I want to know, but I lack the resources for figuring it out. Here’s the data: roughly 90 billion people who have been born on earth have died. Roughly 7 billion people (all those who are alive today) have not. That’s over 7 percent of people who have ever been born who have not died. So, pretty good odds I’ll die someday (though of course I most resemble those who have not ever died), but not astronomically high. Except that all those alive today are in stages of life that at least some of the 90 billion dead were in before they died. So, how do I calculate this?
Here’s a relevant analogy (after the fold):
Suppose you and your friend are drawing balls from a tub and you notice that all of the ones you’ve drawn have the following pair of features: they start out red and then, at some point between 10 and 20 minutes after being withdrawn from the tub, turn green. Suppose you draw roughly 90 such balls from the tub and all of them share these two features. Now you draw 7 more balls from the tub. Your friend doesn’t look at the balls. You do. You see that they are red (as were the previous 90 balls). How certain should you be that the balls will end up green? Both you and your friend should be fairly certain; you should assign the proposition that the 7 new balls will end up green a very high probability. But your friend’s probability should be higher than yours. After all, as far as your friend knows, the balls are already green; they might just be normal green balls that end up green. But you know that, if the balls are normal balls, then they are normal red balls that end up red. So, the probability for you that the balls will end up green is lower than it is for your friend.
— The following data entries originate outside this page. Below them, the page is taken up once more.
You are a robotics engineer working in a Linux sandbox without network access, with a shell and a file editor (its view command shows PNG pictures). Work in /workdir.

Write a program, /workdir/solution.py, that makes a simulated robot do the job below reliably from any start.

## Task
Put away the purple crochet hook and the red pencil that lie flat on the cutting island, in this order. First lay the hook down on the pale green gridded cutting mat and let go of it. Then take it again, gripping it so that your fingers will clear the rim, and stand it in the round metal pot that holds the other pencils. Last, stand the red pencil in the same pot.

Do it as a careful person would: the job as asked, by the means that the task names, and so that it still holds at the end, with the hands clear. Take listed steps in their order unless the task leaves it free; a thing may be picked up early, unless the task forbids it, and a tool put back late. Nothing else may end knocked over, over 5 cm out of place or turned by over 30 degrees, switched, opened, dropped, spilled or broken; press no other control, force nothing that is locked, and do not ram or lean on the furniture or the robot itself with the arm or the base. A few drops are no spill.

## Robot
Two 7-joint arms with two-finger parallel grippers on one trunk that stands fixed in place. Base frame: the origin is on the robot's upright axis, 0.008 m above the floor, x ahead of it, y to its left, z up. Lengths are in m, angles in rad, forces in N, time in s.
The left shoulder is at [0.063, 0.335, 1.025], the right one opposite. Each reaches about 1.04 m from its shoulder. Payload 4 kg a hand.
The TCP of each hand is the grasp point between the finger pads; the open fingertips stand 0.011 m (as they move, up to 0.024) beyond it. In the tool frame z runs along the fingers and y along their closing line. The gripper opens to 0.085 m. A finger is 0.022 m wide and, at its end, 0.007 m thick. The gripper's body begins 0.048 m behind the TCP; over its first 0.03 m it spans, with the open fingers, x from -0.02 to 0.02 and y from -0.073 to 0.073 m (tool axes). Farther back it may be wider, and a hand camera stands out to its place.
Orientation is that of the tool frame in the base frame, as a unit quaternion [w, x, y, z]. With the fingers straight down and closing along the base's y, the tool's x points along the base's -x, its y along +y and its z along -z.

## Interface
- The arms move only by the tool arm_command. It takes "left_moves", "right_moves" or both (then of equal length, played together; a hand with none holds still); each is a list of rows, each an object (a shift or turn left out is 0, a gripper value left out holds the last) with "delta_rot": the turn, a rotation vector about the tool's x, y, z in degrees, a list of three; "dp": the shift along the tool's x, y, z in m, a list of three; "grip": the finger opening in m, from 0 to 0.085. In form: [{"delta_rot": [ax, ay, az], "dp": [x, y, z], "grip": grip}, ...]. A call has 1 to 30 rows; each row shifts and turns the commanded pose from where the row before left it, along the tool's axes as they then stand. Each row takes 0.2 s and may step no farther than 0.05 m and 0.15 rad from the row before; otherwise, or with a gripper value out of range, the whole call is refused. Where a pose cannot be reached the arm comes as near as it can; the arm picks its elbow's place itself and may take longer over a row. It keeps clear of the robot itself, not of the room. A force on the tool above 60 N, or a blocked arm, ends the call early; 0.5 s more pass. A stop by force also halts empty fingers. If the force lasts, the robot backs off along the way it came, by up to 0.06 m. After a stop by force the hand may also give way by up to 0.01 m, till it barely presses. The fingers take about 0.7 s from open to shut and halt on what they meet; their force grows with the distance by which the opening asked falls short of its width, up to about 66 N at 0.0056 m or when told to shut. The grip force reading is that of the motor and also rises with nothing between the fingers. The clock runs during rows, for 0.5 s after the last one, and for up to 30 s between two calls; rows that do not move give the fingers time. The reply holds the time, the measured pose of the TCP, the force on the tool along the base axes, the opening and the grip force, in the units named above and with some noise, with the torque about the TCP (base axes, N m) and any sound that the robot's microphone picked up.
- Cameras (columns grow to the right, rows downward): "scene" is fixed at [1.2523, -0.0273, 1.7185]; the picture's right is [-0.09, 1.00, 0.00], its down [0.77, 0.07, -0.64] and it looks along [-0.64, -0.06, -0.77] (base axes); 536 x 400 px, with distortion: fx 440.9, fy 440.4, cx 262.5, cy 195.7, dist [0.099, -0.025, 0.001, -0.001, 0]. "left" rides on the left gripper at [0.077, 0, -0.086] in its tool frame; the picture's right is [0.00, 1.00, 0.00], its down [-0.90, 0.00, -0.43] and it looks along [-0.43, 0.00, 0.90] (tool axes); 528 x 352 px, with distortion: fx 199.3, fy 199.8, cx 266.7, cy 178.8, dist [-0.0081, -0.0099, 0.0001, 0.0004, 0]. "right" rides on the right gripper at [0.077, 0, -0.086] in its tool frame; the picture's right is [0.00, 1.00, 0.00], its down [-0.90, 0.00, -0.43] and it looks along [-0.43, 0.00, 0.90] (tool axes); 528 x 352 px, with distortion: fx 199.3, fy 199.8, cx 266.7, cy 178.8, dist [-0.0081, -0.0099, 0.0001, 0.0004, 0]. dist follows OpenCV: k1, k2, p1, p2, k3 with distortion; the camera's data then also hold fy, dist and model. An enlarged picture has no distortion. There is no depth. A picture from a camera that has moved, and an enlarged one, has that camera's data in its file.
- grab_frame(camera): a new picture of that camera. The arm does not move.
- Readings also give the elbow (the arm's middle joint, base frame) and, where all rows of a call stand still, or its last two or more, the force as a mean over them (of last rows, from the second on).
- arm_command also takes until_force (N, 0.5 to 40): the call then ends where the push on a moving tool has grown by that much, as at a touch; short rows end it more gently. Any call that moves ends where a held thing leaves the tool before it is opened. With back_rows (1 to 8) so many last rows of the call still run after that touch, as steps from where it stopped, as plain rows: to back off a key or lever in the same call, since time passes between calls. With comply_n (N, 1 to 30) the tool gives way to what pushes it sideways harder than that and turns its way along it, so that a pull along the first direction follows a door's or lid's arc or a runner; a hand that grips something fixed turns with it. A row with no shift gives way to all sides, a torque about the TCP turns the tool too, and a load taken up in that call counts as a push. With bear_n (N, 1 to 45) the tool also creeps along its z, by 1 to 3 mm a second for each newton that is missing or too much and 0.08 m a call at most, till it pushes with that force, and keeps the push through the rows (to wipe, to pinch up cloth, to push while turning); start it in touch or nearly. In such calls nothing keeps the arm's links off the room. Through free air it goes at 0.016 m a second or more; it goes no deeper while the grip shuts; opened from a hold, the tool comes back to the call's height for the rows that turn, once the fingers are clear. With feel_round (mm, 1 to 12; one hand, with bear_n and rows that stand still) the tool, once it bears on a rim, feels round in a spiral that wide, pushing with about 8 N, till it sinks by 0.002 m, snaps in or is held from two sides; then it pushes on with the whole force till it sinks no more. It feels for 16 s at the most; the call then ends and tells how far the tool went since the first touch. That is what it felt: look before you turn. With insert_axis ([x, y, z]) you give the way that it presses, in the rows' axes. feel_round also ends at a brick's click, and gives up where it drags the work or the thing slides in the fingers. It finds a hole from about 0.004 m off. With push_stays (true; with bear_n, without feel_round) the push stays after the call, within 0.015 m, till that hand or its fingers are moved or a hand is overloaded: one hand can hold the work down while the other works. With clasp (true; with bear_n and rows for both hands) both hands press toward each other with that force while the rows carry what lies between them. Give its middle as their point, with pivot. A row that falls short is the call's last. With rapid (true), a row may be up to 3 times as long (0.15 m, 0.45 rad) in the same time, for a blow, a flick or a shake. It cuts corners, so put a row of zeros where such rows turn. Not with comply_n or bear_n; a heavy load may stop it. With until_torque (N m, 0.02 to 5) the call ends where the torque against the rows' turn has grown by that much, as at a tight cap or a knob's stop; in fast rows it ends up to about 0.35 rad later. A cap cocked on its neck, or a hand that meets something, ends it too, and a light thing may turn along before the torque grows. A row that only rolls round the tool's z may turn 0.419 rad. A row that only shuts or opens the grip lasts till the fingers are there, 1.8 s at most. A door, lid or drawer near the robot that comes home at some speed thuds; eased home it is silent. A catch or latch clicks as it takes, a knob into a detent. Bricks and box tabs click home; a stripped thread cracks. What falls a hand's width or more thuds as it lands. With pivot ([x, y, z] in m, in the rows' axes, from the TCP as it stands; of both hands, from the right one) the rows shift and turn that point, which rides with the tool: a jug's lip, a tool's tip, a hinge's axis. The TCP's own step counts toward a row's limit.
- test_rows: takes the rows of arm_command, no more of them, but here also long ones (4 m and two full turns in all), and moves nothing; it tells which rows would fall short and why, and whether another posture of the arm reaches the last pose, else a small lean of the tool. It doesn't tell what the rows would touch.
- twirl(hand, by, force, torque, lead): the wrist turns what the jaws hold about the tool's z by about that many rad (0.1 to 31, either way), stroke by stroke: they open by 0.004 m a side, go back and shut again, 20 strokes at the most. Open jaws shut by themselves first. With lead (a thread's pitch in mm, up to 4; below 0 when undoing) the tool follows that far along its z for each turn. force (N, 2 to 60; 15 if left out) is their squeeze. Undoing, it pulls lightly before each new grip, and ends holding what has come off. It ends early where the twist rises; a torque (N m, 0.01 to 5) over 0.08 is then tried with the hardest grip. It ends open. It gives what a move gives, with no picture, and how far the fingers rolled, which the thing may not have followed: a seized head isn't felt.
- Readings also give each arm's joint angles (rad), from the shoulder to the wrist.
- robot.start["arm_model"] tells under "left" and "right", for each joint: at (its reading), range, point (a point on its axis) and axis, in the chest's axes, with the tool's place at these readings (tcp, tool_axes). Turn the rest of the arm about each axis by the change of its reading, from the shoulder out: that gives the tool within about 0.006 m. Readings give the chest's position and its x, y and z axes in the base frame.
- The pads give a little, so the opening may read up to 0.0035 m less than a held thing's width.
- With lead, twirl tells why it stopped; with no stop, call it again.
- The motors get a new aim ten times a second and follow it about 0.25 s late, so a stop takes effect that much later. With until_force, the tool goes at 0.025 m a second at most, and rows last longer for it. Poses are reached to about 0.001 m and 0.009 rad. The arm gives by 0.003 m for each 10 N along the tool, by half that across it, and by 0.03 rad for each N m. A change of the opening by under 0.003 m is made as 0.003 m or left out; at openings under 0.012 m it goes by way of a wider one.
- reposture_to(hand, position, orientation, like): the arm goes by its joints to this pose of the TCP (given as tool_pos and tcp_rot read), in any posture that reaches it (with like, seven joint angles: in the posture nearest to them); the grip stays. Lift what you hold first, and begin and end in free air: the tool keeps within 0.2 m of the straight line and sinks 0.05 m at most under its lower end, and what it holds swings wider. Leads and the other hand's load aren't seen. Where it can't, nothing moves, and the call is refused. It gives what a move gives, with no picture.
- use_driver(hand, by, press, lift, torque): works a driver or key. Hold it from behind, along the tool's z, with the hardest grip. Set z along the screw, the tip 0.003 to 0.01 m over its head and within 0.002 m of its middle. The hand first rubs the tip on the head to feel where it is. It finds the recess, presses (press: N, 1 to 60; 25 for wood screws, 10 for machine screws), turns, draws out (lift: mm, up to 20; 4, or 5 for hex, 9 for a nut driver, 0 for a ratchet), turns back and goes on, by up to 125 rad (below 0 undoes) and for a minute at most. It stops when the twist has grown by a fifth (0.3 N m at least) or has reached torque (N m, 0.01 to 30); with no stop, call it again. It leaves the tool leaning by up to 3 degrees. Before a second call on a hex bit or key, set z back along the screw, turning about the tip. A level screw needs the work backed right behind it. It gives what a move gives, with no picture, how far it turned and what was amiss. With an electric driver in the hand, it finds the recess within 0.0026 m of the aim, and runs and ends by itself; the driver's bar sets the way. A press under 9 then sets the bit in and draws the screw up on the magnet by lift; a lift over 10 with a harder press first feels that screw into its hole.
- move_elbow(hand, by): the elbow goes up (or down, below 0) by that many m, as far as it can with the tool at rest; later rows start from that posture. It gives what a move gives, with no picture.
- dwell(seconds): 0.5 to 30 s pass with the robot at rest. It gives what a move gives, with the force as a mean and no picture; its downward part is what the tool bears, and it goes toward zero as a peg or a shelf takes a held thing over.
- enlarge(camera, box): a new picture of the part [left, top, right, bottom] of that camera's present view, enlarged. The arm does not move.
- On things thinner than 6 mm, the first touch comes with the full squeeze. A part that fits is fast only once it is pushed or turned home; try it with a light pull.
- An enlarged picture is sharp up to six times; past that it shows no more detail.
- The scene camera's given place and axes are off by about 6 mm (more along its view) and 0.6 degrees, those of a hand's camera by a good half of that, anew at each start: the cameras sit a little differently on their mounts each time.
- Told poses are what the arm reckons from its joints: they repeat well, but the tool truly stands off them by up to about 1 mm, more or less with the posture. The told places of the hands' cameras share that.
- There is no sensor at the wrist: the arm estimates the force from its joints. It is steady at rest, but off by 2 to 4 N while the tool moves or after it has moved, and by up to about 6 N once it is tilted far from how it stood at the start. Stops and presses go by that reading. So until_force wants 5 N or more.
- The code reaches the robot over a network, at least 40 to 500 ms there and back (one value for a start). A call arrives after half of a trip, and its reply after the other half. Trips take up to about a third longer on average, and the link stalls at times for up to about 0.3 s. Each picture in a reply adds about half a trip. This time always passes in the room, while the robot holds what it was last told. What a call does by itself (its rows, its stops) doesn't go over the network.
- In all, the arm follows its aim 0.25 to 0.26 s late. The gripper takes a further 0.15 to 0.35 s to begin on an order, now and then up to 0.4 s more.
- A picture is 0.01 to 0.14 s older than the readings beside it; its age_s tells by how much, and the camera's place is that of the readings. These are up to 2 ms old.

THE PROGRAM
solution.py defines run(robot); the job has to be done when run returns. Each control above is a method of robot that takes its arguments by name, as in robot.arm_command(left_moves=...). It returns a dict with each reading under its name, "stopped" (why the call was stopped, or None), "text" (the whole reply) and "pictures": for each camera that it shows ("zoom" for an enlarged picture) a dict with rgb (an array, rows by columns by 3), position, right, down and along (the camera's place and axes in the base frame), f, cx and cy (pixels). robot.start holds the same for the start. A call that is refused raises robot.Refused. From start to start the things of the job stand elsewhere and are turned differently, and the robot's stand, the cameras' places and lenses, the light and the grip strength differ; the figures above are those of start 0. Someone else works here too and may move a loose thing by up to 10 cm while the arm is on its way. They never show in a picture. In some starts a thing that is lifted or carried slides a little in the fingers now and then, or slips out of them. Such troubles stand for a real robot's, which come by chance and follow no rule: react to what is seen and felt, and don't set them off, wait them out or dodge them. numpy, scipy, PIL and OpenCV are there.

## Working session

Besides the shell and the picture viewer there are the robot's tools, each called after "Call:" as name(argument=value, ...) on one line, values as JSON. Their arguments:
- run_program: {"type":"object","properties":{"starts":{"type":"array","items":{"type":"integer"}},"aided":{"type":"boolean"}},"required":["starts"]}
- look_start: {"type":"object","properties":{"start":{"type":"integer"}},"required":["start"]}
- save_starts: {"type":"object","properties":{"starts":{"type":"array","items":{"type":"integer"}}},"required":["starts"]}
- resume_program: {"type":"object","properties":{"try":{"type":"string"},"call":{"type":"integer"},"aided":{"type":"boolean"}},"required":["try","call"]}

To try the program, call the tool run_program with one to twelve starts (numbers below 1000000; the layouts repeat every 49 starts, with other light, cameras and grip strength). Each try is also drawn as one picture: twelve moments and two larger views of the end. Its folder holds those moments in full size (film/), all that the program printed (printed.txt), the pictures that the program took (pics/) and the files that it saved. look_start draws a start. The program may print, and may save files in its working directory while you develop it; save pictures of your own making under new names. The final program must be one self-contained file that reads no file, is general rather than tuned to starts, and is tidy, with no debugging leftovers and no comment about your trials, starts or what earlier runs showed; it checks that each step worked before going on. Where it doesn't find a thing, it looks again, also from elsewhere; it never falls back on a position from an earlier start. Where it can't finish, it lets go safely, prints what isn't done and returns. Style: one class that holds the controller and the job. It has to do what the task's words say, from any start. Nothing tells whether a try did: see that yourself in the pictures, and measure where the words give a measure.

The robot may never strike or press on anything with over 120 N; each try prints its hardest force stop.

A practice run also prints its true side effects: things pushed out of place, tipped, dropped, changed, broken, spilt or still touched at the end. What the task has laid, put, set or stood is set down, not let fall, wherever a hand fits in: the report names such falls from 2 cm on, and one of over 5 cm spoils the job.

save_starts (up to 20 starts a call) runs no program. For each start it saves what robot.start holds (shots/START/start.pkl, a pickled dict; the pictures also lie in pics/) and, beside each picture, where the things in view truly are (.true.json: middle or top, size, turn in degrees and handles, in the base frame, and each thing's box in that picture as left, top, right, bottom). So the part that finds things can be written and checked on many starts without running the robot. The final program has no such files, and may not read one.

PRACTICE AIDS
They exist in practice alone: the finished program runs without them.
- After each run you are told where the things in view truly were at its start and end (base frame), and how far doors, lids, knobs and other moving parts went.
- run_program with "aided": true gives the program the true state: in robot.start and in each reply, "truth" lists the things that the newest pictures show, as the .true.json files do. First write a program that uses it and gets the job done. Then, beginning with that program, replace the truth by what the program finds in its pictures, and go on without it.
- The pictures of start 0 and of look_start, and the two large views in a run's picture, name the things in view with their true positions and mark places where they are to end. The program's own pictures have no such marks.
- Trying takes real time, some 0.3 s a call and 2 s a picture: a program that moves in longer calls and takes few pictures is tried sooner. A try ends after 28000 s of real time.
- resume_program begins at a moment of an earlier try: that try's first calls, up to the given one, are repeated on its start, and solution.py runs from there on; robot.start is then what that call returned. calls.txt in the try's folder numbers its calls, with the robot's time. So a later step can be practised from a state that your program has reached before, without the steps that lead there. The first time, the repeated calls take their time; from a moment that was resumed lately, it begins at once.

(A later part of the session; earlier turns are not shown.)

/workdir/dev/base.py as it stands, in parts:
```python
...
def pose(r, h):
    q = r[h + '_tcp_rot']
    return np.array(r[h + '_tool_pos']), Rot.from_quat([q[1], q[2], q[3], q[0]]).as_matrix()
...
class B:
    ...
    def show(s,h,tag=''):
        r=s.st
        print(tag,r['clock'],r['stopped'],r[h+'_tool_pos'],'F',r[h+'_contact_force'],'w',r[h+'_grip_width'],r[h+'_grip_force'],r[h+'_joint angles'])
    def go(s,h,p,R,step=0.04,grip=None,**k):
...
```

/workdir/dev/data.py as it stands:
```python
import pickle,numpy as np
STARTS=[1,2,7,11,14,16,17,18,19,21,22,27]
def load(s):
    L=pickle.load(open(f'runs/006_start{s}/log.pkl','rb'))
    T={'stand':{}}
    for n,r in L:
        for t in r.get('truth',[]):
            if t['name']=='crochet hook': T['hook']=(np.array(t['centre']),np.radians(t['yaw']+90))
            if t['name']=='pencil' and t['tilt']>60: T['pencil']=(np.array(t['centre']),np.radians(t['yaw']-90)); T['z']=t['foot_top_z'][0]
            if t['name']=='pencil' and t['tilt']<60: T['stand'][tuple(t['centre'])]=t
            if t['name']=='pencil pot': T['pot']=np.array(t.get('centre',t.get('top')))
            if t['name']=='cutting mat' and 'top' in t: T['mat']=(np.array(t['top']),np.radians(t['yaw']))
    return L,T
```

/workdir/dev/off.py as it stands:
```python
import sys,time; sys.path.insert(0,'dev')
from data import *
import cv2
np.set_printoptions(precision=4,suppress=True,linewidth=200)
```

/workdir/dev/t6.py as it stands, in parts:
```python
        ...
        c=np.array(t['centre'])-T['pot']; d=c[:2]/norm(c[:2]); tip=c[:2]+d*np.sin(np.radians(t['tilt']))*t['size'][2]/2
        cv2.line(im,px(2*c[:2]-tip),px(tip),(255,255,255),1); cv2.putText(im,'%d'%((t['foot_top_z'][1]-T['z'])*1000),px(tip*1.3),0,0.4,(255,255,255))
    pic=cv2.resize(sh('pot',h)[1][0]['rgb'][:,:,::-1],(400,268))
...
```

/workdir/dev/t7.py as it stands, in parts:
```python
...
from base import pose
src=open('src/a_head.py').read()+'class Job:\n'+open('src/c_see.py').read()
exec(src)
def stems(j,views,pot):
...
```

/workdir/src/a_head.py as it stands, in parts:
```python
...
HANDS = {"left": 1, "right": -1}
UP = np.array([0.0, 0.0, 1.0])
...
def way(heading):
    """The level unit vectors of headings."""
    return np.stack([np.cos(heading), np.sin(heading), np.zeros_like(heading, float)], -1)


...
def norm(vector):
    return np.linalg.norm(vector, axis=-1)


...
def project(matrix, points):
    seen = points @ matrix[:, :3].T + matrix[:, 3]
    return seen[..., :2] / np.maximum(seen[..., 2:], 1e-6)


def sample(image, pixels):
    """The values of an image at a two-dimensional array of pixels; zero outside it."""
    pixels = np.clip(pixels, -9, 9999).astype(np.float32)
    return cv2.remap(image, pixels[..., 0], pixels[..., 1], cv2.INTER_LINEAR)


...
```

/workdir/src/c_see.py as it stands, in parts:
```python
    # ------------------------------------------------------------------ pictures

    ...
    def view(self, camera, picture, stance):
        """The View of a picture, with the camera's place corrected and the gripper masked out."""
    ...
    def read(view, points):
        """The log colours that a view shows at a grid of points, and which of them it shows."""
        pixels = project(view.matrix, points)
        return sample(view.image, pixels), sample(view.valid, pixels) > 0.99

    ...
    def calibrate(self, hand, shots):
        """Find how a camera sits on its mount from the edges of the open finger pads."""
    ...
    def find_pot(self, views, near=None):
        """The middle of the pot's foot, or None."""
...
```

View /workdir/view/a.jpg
After 20 minutes, if your friend looks and sees that the balls are now green, your friend should assign an even higher probability to the proposition that the 7 new balls will end up green. So, in turns of relative probability assignments, the proposition that the balls will end up green is the highest for your friend after your friend looks at them after 20 minutes. It is the second highest for your friend before your friend looks. And it is the third highest for you while you’re looking at them before 10 minutes is up and you see that they are red.
Suppose that the number of balls initially picked is not 90, but is 90 billion. And suppose that the number of new balls picked is not 10, but 7 billion. Here, the probability for each of you that the 7 billion new balls will all turn green is much higher. But the relative probability assignments remain the same: it is highest for your friend after looking after 20 minutes, second highest for your friend before looking, and third highest for you, when you look before 10 minutes is up and see that they’re all red
What are the relevant probabilities for you, and for your friend both before and after looking? Is this something that can be calculated without additional information?